Optimized chemical labeling method for isolation of 8-oxoG-modified RNA, ChLoRox-Seq, identifies mRNAs enriched in oxidation and transcriptome-wide distribution biases of oxidation events post environmental stress

Bulk increases in nucleobase oxidation, most commonly manifesting as the guanine (G) nucleobase modification 8-oxo-7,8-dihydroguanine (8-oxoG), have been linked to several disease pathologies. Elucidating the effects of RNA oxidation on cellular homoeostasis is limited by a lack of effective tools for detecting specific regions modified with 8-oxoG. Building on a previously published method for studying 8-oxoG in DNA, we developed ChLoRox-Seq, which works by covalently functionalizing 8-oxoG sites in RNA with biotin. Importantly, this method enables antibody-free enrichment of 8-oxoG-containing RNA fragments for Next Generation Sequencing-based detection of modified regions transcriptome-wide. We demonstrate the high specificity of ChLoRox-Seq for functionalizing 8-oxoG over unmodified nucleobases in RNA and benchmark this specificity to a commonly used antibody-based approach.

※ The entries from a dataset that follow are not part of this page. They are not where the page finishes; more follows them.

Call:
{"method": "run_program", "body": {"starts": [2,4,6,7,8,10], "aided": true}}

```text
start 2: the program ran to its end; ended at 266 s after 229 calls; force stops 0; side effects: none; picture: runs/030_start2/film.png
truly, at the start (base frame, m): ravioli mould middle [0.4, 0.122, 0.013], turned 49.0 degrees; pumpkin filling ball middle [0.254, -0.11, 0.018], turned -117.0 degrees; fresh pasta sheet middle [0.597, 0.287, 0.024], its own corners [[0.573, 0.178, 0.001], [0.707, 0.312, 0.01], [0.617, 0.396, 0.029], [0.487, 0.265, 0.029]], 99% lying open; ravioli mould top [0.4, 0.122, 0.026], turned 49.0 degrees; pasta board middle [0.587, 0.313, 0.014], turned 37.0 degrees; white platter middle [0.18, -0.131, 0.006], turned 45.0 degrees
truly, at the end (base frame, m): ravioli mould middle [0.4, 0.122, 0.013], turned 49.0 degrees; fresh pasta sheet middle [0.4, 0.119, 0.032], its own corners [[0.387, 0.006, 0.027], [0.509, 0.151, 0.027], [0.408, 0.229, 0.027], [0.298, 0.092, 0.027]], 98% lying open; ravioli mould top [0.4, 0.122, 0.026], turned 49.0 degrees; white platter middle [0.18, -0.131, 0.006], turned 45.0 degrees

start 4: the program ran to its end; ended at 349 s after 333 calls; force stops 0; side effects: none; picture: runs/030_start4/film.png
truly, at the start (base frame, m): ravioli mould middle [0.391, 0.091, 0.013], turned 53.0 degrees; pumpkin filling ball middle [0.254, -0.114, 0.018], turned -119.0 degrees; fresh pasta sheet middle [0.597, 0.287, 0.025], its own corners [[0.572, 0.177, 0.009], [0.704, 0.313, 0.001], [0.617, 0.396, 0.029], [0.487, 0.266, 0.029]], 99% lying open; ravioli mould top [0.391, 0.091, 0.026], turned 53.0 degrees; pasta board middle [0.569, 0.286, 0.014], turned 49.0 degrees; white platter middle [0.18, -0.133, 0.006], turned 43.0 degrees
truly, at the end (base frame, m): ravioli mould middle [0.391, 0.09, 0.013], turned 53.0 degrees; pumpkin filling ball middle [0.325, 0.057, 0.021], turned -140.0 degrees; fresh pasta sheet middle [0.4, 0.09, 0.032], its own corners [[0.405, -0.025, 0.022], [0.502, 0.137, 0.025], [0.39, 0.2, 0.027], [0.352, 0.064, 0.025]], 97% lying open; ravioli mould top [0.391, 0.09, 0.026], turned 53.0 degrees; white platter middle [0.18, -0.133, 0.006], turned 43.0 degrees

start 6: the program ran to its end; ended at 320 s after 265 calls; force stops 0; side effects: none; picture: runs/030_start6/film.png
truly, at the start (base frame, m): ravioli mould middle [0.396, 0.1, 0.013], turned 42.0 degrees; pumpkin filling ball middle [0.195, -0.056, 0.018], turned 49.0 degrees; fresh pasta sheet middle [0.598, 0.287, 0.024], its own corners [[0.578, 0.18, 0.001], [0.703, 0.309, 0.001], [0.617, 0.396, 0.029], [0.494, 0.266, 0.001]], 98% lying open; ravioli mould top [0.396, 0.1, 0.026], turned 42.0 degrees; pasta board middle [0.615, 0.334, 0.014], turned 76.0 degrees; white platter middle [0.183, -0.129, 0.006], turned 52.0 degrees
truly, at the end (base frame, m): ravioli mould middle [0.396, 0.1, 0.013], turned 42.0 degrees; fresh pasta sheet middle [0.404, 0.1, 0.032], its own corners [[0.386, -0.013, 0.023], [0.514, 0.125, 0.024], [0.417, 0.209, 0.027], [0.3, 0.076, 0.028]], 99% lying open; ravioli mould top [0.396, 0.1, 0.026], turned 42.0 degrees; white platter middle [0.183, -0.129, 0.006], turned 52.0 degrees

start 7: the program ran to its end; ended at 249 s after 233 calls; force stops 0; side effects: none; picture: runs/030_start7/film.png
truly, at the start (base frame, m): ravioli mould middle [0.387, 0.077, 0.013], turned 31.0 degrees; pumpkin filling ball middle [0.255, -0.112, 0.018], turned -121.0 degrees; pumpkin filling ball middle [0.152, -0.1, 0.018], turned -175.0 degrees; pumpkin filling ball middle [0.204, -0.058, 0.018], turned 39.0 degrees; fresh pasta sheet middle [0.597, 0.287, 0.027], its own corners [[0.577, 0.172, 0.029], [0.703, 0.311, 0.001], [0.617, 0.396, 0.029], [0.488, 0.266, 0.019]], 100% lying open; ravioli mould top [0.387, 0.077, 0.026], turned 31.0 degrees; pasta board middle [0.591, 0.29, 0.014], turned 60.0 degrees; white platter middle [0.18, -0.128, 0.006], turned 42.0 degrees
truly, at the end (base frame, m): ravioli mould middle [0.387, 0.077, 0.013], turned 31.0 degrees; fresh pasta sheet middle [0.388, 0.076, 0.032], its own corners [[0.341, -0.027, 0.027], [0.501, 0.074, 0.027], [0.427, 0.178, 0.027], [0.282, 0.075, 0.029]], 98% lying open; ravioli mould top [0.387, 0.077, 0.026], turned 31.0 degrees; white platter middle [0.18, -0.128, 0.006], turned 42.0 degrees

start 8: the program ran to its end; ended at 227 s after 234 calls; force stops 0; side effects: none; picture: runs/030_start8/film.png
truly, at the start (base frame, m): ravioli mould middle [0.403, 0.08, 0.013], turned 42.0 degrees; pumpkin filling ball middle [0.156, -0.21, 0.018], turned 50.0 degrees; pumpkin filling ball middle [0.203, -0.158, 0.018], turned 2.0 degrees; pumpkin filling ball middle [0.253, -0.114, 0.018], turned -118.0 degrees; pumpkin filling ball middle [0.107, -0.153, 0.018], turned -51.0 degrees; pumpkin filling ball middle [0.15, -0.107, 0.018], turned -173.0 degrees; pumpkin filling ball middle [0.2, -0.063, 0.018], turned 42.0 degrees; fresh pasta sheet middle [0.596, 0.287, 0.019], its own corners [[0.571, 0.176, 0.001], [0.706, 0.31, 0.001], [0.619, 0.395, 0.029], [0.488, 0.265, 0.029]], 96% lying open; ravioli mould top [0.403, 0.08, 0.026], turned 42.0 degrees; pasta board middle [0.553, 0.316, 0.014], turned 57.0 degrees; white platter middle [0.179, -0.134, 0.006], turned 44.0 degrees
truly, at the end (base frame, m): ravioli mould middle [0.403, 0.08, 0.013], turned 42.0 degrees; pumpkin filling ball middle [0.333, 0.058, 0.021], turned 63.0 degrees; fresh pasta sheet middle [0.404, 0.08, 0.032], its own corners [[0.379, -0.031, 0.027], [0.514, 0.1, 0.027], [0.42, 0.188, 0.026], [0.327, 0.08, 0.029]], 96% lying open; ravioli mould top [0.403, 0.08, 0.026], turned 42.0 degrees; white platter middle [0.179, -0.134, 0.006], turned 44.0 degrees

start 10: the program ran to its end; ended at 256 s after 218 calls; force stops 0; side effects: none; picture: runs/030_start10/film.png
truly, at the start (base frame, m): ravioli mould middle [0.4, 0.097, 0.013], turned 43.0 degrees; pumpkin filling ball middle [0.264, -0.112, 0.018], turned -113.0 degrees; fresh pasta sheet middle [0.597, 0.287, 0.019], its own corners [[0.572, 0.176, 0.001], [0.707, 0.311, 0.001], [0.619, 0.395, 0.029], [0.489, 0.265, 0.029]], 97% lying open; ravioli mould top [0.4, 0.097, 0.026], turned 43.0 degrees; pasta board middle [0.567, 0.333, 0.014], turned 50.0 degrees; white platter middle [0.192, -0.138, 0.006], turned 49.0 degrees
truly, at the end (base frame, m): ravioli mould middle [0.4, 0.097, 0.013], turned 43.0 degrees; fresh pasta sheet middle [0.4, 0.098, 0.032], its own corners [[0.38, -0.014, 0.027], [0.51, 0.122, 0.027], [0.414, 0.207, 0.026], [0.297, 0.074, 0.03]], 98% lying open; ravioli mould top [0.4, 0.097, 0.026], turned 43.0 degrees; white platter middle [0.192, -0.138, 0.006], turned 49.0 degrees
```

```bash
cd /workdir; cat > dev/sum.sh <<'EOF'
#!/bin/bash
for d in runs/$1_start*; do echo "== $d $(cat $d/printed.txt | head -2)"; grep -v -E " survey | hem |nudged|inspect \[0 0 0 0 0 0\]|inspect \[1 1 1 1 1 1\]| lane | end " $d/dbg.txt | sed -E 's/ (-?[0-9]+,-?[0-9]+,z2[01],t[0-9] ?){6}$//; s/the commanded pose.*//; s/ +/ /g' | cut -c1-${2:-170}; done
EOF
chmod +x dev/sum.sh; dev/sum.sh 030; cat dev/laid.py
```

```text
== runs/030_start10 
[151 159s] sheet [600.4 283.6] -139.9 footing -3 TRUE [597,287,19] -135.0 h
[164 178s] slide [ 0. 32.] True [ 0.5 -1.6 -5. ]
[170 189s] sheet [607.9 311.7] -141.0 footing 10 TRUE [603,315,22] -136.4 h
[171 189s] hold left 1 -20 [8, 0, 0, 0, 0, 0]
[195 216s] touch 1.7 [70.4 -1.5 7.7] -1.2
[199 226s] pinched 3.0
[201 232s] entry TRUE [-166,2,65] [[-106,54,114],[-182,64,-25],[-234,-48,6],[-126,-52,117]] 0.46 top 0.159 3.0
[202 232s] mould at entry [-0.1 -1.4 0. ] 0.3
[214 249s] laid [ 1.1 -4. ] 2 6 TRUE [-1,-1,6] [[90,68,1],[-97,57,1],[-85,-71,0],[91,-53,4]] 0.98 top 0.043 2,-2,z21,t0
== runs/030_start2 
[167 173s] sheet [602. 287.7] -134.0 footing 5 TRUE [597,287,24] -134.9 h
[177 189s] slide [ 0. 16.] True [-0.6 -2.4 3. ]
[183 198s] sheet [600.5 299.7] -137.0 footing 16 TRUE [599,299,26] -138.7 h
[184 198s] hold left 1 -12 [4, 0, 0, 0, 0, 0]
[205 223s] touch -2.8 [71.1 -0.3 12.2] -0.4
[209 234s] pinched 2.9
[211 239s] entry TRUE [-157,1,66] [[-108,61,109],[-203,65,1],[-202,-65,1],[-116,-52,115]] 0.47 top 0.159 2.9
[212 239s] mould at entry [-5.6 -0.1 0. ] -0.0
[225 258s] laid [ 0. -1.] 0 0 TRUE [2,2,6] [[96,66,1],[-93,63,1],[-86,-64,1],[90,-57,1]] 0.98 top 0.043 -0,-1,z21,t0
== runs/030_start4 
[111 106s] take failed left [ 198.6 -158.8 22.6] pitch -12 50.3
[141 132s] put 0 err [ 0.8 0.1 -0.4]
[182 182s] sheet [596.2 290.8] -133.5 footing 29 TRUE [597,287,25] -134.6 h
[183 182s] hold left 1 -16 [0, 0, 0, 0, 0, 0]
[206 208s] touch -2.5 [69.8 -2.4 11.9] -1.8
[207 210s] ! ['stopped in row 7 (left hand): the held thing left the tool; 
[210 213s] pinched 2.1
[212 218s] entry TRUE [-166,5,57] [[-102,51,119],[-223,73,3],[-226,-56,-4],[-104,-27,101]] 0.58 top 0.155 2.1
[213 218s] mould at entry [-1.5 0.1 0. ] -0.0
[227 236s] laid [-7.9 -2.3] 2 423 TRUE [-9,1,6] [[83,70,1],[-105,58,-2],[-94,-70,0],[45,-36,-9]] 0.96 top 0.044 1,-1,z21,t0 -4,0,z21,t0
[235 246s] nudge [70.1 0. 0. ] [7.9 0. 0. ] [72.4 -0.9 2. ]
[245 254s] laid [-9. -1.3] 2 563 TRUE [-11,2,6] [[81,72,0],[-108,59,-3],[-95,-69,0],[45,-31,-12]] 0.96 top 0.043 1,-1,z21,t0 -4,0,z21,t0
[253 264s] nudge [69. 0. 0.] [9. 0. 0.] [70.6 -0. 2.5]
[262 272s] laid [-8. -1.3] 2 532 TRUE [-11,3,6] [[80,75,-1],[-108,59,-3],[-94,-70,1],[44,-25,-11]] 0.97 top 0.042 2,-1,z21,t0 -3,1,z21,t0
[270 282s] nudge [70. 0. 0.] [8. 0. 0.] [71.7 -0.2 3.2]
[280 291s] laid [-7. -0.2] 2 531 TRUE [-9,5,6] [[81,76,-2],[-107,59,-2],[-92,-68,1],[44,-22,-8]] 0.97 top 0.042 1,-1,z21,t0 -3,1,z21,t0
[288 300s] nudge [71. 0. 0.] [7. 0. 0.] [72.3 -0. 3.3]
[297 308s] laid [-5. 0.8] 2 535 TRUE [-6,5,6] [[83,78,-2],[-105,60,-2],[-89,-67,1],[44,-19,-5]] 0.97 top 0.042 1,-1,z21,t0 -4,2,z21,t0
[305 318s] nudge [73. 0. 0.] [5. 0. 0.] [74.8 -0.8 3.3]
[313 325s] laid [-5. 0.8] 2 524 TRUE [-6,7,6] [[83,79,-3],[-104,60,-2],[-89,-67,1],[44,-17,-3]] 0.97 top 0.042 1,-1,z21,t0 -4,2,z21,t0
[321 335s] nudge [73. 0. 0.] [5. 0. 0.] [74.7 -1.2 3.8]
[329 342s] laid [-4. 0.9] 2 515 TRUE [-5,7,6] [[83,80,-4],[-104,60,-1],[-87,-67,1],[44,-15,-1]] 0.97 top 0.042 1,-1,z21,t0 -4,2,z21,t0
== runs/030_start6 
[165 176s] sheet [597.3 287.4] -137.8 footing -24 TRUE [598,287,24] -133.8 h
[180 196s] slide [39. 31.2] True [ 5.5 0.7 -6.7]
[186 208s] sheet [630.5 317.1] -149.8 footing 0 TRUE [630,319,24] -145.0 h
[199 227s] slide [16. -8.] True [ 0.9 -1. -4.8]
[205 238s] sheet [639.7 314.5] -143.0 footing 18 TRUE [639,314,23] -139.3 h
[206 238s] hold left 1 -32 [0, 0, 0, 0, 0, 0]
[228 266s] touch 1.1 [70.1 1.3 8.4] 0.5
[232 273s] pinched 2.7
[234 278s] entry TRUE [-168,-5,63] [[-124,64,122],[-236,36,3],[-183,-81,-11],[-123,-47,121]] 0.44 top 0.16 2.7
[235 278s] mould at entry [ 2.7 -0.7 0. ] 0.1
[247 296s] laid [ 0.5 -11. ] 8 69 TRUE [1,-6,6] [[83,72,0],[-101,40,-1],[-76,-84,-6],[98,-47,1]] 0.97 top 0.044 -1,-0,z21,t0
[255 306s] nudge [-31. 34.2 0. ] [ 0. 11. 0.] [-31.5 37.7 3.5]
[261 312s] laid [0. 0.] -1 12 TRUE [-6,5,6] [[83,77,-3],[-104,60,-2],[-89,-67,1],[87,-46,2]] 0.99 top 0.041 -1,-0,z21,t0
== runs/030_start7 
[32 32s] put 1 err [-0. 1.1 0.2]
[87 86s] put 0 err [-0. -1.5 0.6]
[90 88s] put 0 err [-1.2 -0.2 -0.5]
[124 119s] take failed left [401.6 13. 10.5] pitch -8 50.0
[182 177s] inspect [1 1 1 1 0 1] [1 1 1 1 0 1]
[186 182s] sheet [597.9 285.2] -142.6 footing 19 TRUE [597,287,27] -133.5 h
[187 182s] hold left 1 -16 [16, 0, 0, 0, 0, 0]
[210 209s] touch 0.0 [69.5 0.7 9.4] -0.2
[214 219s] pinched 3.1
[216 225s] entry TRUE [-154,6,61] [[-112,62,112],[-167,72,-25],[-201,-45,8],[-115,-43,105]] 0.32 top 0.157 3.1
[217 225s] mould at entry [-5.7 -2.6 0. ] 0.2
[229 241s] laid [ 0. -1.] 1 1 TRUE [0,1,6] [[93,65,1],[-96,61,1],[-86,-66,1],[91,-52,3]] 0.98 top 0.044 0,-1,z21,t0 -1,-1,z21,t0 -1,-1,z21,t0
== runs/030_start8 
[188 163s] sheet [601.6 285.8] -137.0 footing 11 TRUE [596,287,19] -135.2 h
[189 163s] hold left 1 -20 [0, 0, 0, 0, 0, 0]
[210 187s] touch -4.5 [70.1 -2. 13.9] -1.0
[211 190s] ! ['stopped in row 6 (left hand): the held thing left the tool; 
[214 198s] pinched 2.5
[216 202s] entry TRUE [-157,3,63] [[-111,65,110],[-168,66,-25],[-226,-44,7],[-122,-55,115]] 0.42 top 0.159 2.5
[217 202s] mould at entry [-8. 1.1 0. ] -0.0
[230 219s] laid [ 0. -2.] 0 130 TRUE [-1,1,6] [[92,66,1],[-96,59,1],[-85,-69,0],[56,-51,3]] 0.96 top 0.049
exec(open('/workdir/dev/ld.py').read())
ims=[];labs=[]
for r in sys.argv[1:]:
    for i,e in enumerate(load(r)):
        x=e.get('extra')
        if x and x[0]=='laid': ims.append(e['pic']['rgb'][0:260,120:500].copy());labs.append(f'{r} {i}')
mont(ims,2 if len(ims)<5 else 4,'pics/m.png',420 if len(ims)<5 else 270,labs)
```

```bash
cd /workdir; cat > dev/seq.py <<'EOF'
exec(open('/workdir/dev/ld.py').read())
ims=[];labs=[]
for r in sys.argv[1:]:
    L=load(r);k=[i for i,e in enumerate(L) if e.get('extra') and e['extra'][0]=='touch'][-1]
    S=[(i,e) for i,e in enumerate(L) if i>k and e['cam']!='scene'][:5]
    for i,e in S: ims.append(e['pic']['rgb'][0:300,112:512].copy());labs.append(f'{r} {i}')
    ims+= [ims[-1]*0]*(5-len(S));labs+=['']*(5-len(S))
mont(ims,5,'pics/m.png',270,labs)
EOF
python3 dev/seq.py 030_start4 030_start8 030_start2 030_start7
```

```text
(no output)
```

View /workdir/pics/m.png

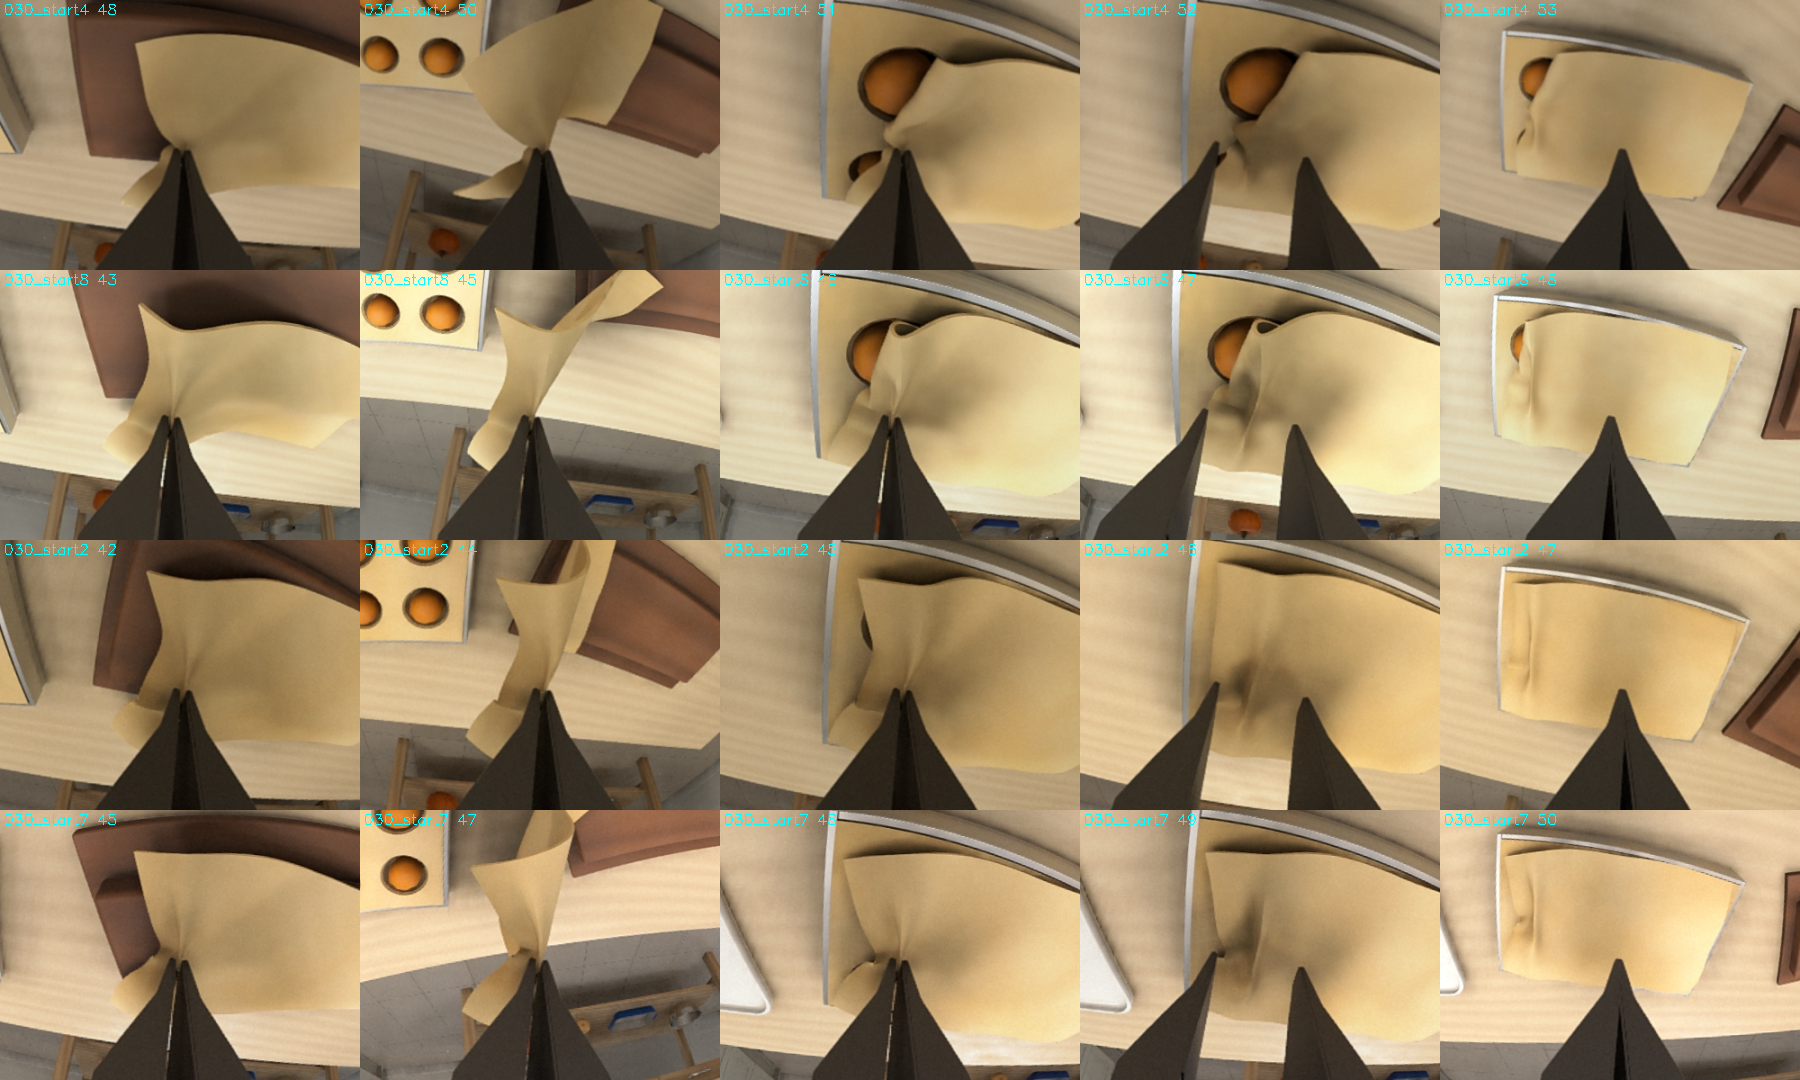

Key advantages of ChLoRox-Seq include: (1) heightened resolution of RNA oxidation regions (e.g. exon-level) and (2) lower experimental costs. By applying ChLoRox-Seq to mRNA extracted from human lung epithelial cells (BEAS-2B) after exposure to environmentally relevant stress, we observe that 8-oxoG modifications tend to cluster in regions that are G-rich and within mRNA transcripts possessing longer 5’ UTR and CDS regions. These findings provide new insight into the complex mechanisms that bias the accumulation of RNA oxidation across the transcriptome. Notably, our analysis suggests the possibility that most mRNA oxidation events are probabilistically driven and that mRNAs that possess more favourable intrinsic properties are prone to incur oxidation events at elevated rates. ChLoRox-Seq can be readily applied in future studies to identify regions of elevated RNA oxidation in any cellular model of interest.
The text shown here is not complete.